UK Institute Develops Llama-Derived Nanobodies as Possible COVID-19 Therapy


Nanobodies derived from llamas have neutralized the SARS-CoV-2 spike in the lab, effectively neutralizing the virus, according to research from the UK’s Rosalind Franklin Institute. This opens the doors to another potential therapy or adjutant, even for severely ill, late-stage patients.

“These nanobodies have the potential to be used in a similar way to convalescent serum, effectively stopping progression of the virus in patients who are ill. We were able to combine one of the nanobodies with a human antibody and show the combination was even more powerful than either alone. Combinations are particularly useful since the virus has to change multiple things at the same time to escape; this is very hard for the virus to do. The nanobodies also have potential as a powerful diagnostic,” James H. Naismith, Ph.D., D.Sc, FMedSci, and director of the Rosalind Franklin Institute (RFI), said in a statement.

The nanobody approach being investigated by Dr. Naismith and colleagues offers an important alternative to convalescent serum. Although such serum can greatly improve clinical outcome through a process known as passive immunization, it is not as straightforward as a lab-based product – such as nanobodies – that can be manufactured on demand.

The research, published in Nature Structural & Molecular Biology, is in its early stages.

“We know that neutralizing the virus can help treat sick people. Likewise, passive immunization is well known,” Dr. Naismith told BioSpace. “The next step is to go to animal trials.”

He anticipates starting those trials this summer with the hope of beginning human trials this winter.
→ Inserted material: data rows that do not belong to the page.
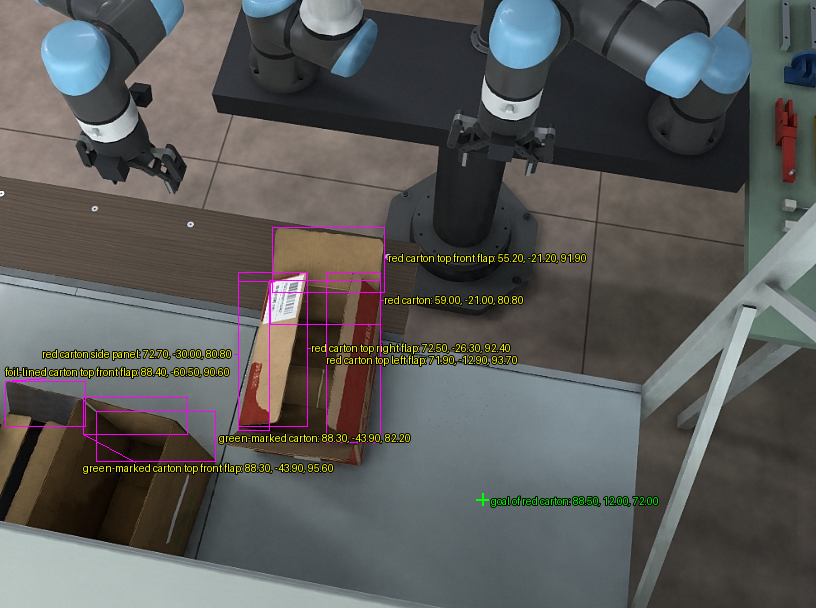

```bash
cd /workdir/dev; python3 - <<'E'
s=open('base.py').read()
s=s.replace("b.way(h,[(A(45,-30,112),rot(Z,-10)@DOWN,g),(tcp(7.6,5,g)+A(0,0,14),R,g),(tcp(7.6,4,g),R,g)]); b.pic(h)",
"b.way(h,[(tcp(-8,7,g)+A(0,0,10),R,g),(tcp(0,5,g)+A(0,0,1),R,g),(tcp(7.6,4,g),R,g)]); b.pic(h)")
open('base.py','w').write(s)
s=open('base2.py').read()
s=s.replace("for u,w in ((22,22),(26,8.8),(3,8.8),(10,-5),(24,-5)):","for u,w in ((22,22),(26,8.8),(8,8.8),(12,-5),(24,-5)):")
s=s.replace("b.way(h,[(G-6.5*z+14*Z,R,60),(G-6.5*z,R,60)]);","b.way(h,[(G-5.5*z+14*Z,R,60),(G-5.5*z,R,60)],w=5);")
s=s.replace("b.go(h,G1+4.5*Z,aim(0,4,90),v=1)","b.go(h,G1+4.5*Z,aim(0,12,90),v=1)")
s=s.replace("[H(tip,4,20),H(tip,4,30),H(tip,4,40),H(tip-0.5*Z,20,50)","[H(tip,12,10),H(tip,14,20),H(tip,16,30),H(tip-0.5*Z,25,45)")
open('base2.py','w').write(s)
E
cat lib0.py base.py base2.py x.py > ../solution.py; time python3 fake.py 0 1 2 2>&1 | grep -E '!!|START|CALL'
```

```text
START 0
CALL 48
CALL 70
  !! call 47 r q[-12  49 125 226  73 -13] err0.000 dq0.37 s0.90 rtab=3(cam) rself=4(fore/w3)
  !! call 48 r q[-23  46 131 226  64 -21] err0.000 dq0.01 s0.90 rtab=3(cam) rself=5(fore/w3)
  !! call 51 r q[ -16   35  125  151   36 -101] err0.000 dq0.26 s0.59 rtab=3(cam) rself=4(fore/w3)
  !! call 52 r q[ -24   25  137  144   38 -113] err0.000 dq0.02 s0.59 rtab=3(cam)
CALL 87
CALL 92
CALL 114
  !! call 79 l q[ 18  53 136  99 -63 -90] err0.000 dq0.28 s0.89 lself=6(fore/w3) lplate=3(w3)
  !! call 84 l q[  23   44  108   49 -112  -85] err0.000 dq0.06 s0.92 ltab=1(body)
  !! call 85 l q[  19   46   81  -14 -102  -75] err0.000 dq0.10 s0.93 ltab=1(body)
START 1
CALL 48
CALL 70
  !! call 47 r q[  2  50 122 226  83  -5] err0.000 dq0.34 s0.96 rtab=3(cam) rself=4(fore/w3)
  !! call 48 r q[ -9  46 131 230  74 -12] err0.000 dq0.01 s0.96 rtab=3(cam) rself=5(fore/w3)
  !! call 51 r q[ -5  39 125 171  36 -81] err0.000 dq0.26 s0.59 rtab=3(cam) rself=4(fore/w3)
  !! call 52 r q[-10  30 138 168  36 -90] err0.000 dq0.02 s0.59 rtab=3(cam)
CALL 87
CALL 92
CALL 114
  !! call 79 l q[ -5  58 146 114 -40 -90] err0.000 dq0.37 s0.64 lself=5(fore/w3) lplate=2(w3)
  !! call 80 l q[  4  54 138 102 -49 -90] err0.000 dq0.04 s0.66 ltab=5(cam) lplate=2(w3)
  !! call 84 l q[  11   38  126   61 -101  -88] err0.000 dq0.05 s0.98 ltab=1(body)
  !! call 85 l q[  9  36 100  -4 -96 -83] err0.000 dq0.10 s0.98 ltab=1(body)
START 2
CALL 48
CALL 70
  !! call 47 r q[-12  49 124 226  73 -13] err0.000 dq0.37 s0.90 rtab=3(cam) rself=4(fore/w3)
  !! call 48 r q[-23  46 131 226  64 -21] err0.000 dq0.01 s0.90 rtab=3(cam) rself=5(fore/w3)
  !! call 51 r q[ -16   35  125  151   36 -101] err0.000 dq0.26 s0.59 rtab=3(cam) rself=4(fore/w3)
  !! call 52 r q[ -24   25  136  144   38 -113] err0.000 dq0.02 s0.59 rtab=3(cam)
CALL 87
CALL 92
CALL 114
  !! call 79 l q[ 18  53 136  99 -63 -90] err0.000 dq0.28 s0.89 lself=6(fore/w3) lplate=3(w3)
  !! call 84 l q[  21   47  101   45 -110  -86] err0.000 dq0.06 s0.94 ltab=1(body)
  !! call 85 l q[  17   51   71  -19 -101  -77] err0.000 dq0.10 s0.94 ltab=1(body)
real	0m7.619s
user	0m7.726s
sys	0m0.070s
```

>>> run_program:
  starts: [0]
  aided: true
What separates this work from other antibody-based therapies is the use of a special category of antibodies known as nanobodies. These single domain antibodies are only found in llamas, camels, alpacas and cartilaginous fish, such as sharks. At only 12 to 15 kDa, they are much smaller than the 150 kDa antibodies common in humans and other mammals.

“They are small, stable and easy to reproduce and may go places other systems cannot,” Dr. Naismith elaborated. For example, they can enter tissues other antibodies cannot (including the blood-brain barrier), yet offer high specificity, high affinity, and – because of their rapid clearance – low toxicity. Compared to mammalian antibodies, they are more easily expressed in E.coli (which makes manufacturing faster), and can be easily conjugated with markers or enzymes for diagnostics or therapeutics. One nanobody drug – Caplivi (caplacizumab), developed by Ablynx NV – was approved in 2018 by the EMA and 2019 by the FDA for thrombotic thrombocytopenic purpura.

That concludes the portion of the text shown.